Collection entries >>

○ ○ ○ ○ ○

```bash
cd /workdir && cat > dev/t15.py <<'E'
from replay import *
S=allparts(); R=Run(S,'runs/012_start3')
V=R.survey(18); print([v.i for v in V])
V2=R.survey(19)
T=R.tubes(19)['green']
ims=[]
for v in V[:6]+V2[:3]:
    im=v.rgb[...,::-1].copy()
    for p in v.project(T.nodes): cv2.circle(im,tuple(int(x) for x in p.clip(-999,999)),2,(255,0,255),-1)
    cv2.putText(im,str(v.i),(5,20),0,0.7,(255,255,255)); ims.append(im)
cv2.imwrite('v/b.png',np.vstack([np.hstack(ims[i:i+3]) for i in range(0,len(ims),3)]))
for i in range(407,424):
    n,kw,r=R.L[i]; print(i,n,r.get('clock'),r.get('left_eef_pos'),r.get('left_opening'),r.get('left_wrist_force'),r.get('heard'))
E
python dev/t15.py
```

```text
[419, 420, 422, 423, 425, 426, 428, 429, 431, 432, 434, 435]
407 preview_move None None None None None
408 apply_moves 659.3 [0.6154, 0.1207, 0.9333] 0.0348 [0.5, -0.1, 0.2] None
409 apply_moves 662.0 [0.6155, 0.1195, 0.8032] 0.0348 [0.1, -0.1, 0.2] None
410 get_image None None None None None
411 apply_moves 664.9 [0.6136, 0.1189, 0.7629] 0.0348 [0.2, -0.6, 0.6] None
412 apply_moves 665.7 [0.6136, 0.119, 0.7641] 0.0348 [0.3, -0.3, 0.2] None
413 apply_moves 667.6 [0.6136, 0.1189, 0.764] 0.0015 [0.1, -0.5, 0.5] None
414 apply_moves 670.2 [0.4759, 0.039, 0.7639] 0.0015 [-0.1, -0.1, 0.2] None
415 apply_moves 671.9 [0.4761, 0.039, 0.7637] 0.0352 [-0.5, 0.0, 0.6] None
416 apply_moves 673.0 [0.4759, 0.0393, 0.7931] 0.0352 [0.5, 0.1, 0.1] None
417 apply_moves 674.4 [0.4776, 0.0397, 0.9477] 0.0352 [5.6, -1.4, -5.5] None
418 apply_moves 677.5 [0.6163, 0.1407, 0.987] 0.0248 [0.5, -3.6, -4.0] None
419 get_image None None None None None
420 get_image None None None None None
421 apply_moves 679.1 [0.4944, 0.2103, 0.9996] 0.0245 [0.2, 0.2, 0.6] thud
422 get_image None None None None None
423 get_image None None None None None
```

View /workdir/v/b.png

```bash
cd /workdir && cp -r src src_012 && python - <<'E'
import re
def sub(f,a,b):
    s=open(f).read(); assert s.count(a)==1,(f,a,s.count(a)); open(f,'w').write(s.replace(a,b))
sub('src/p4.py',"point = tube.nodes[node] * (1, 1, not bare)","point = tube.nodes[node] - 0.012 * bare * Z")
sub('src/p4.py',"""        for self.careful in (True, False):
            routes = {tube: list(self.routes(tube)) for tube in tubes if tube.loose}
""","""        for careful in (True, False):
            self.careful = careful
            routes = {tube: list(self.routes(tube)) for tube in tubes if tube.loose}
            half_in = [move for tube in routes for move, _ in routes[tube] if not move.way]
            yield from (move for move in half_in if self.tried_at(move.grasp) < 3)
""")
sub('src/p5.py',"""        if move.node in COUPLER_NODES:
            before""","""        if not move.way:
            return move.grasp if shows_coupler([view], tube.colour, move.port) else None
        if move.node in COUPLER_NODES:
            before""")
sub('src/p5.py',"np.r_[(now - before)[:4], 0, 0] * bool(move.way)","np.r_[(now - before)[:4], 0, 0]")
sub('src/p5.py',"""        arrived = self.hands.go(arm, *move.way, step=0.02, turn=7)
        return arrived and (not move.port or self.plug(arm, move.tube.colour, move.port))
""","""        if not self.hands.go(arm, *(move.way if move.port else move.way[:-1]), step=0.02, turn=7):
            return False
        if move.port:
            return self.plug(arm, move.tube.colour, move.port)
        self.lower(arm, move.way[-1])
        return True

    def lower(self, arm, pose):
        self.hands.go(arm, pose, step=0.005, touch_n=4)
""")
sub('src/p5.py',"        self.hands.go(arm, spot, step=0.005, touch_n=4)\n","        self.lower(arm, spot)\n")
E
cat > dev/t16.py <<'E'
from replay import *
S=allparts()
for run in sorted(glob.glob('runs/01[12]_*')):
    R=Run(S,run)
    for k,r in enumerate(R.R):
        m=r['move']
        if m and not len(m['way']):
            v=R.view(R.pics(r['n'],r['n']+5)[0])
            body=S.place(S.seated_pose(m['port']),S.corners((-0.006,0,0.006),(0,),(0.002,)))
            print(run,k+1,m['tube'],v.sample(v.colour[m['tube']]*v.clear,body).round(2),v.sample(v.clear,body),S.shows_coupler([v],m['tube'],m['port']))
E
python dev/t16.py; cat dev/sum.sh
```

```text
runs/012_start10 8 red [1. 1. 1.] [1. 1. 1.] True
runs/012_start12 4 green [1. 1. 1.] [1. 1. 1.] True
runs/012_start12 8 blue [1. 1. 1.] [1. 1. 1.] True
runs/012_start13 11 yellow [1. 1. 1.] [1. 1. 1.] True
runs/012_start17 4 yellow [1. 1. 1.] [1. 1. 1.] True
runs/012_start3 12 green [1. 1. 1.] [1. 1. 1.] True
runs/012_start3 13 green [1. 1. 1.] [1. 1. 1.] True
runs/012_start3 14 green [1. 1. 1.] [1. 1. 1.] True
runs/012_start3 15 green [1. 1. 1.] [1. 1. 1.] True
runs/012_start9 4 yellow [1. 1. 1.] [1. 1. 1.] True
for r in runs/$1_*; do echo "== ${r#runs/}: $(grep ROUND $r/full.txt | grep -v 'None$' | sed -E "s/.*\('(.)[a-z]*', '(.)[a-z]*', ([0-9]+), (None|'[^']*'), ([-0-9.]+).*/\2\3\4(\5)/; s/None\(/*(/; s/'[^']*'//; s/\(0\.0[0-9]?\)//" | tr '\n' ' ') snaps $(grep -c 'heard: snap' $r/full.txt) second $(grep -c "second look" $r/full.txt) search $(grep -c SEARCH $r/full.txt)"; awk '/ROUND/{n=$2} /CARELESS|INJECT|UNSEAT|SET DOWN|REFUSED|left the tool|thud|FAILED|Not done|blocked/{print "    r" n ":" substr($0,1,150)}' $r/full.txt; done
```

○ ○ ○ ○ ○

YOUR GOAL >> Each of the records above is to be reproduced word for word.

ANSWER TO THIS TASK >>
```bash
cd /workdir && cat > dev/t15.py <<'E'
from replay import *
S=allparts(); R=Run(S,'runs/012_start3')
V=R.survey(18); print([v.i for v in V])
V2=R.survey(19)
T=R.tubes(19)['green']
ims=[]
for v in V[:6]+V2[:3]:
    im=v.rgb[...,::-1].copy()
    for p in v.project(T.nodes): cv2.circle(im,tuple(int(x) for x in p.clip(-999,999)),2,(255,0,255),-1)
    cv2.putText(im,str(v.i),(5,20),0,0.7,(255,255,255)); ims.append(im)
cv2.imwrite('v/b.png',np.vstack([np.hstack(ims[i:i+3]) for i in range(0,len(ims),3)]))
for i in range(407,424):
    n,kw,r=R.L[i]; print(i,n,r.get('clock'),r.get('left_eef_pos'),r.get('left_opening'),r.get('left_wrist_force'),r.get('heard'))
E
python dev/t15.py
```

```text
[419, 420, 422, 423, 425, 426, 428, 429, 431, 432, 434, 435]
407 preview_move None None None None None
408 apply_moves 659.3 [0.6154, 0.1207, 0.9333] 0.0348 [0.5, -0.1, 0.2] None
409 apply_moves 662.0 [0.6155, 0.1195, 0.8032] 0.0348 [0.1, -0.1, 0.2] None
410 get_image None None None None None
411 apply_moves 664.9 [0.6136, 0.1189, 0.7629] 0.0348 [0.2, -0.6, 0.6] None
412 apply_moves 665.7 [0.6136, 0.119, 0.7641] 0.0348 [0.3, -0.3, 0.2] None
413 apply_moves 667.6 [0.6136, 0.1189, 0.764] 0.0015 [0.1, -0.5, 0.5] None
414 apply_moves 670.2 [0.4759, 0.039, 0.7639] 0.0015 [-0.1, -0.1, 0.2] None
415 apply_moves 671.9 [0.4761, 0.039, 0.7637] 0.0352 [-0.5, 0.0, 0.6] None
416 apply_moves 673.0 [0.4759, 0.0393, 0.7931] 0.0352 [0.5, 0.1, 0.1] None
417 apply_moves 674.4 [0.4776, 0.0397, 0.9477] 0.0352 [5.6, -1.4, -5.5] None
418 apply_moves 677.5 [0.6163, 0.1407, 0.987] 0.0248 [0.5, -3.6, -4.0] None
419 get_image None None None None None
420 get_image None None None None None
421 apply_moves 679.1 [0.4944, 0.2103, 0.9996] 0.0245 [0.2, 0.2, 0.6] thud
422 get_image None None None None None
423 get_image None None None None None
```

View /workdir/v/b.png

```bash
cd /workdir && cp -r src src_012 && python - <<'E'
import re
def sub(f,a,b):
    s=open(f).read(); assert s.count(a)==1,(f,a,s.count(a)); open(f,'w').write(s.replace(a,b))
sub('src/p4.py',"point = tube.nodes[node] * (1, 1, not bare)","point = tube.nodes[node] - 0.012 * bare * Z")
sub('src/p4.py',"""        for self.careful in (True, False):
            routes = {tube: list(self.routes(tube)) for tube in tubes if tube.loose}
""","""        for careful in (True, False):
            self.careful = careful
            routes = {tube: list(self.routes(tube)) for tube in tubes if tube.loose}
            half_in = [move for tube in routes for move, _ in routes[tube] if not move.way]
            yield from (move for move in half_in if self.tried_at(move.grasp) < 3)
""")
sub('src/p5.py',"""        if move.node in COUPLER_NODES:
            before""","""        if not move.way:
            return move.grasp if shows_coupler([view], tube.colour, move.port) else None
        if move.node in COUPLER_NODES:
            before""")
sub('src/p5.py',"np.r_[(now - before)[:4], 0, 0] * bool(move.way)","np.r_[(now - before)[:4], 0, 0]")
sub('src/p5.py',"""        arrived = self.hands.go(arm, *move.way, step=0.02, turn=7)
        return arrived and (not move.port or self.plug(arm, move.tube.colour, move.port))
""","""        if not self.hands.go(arm, *(move.way if move.port else move.way[:-1]), step=0.02, turn=7):
            return False
        if move.port:
            return self.plug(arm, move.tube.colour, move.port)
        self.lower(arm, move.way[-1])
        return True

    def lower(self, arm, pose):
        self.hands.go(arm, pose, step=0.005, touch_n=4)
""")
sub('src/p5.py',"        self.hands.go(arm, spot, step=0.005, touch_n=4)\n","        self.lower(arm, spot)\n")
E
cat > dev/t16.py <<'E'
from replay import *
S=allparts()
for run in sorted(glob.glob('runs/01[12]_*')):
    R=Run(S,run)
    for k,r in enumerate(R.R):
        m=r['move']
        if m and not len(m['way']):
            v=R.view(R.pics(r['n'],r['n']+5)[0])
            body=S.place(S.seated_pose(m['port']),S.corners((-0.006,0,0.006),(0,),(0.002,)))
            print(run,k+1,m['tube'],v.sample(v.colour[m['tube']]*v.clear,body).round(2),v.sample(v.clear,body),S.shows_coupler([v],m['tube'],m['port']))
E
python dev/t16.py; cat dev/sum.sh
```

```text
runs/012_start10 8 red [1. 1. 1.] [1. 1. 1.] True
runs/012_start12 4 green [1. 1. 1.] [1. 1. 1.] True
runs/012_start12 8 blue [1. 1. 1.] [1. 1. 1.] True
runs/012_start13 11 yellow [1. 1. 1.] [1. 1. 1.] True
runs/012_start17 4 yellow [1. 1. 1.] [1. 1. 1.] True
runs/012_start3 12 green [1. 1. 1.] [1. 1. 1.] True
runs/012_start3 13 green [1. 1. 1.] [1. 1. 1.] True
runs/012_start3 14 green [1. 1. 1.] [1. 1. 1.] True
runs/012_start3 15 green [1. 1. 1.] [1. 1. 1.] True
runs/012_start9 4 yellow [1. 1. 1.] [1. 1. 1.] True
for r in runs/$1_*; do echo "== ${r#runs/}: $(grep ROUND $r/full.txt | grep -v 'None$' | sed -E "s/.*\('(.)[a-z]*', '(.)[a-z]*', ([0-9]+), (None|'[^']*'), ([-0-9.]+).*/\2\3\4(\5)/; s/None\(/*(/; s/'[^']*'//; s/\(0\.0[0-9]?\)//" | tr '\n' ' ') snaps $(grep -c 'heard: snap' $r/full.txt) second $(grep -c "second look" $r/full.txt) search $(grep -c SEARCH $r/full.txt)"; awk '/ROUND/{n=$2} /CARELESS|INJECT|UNSEAT|SET DOWN|REFUSED|left the tool|thud|FAILED|Not done|blocked/{print "    r" n ":" substr($0,1,150)}' $r/full.txt; done
```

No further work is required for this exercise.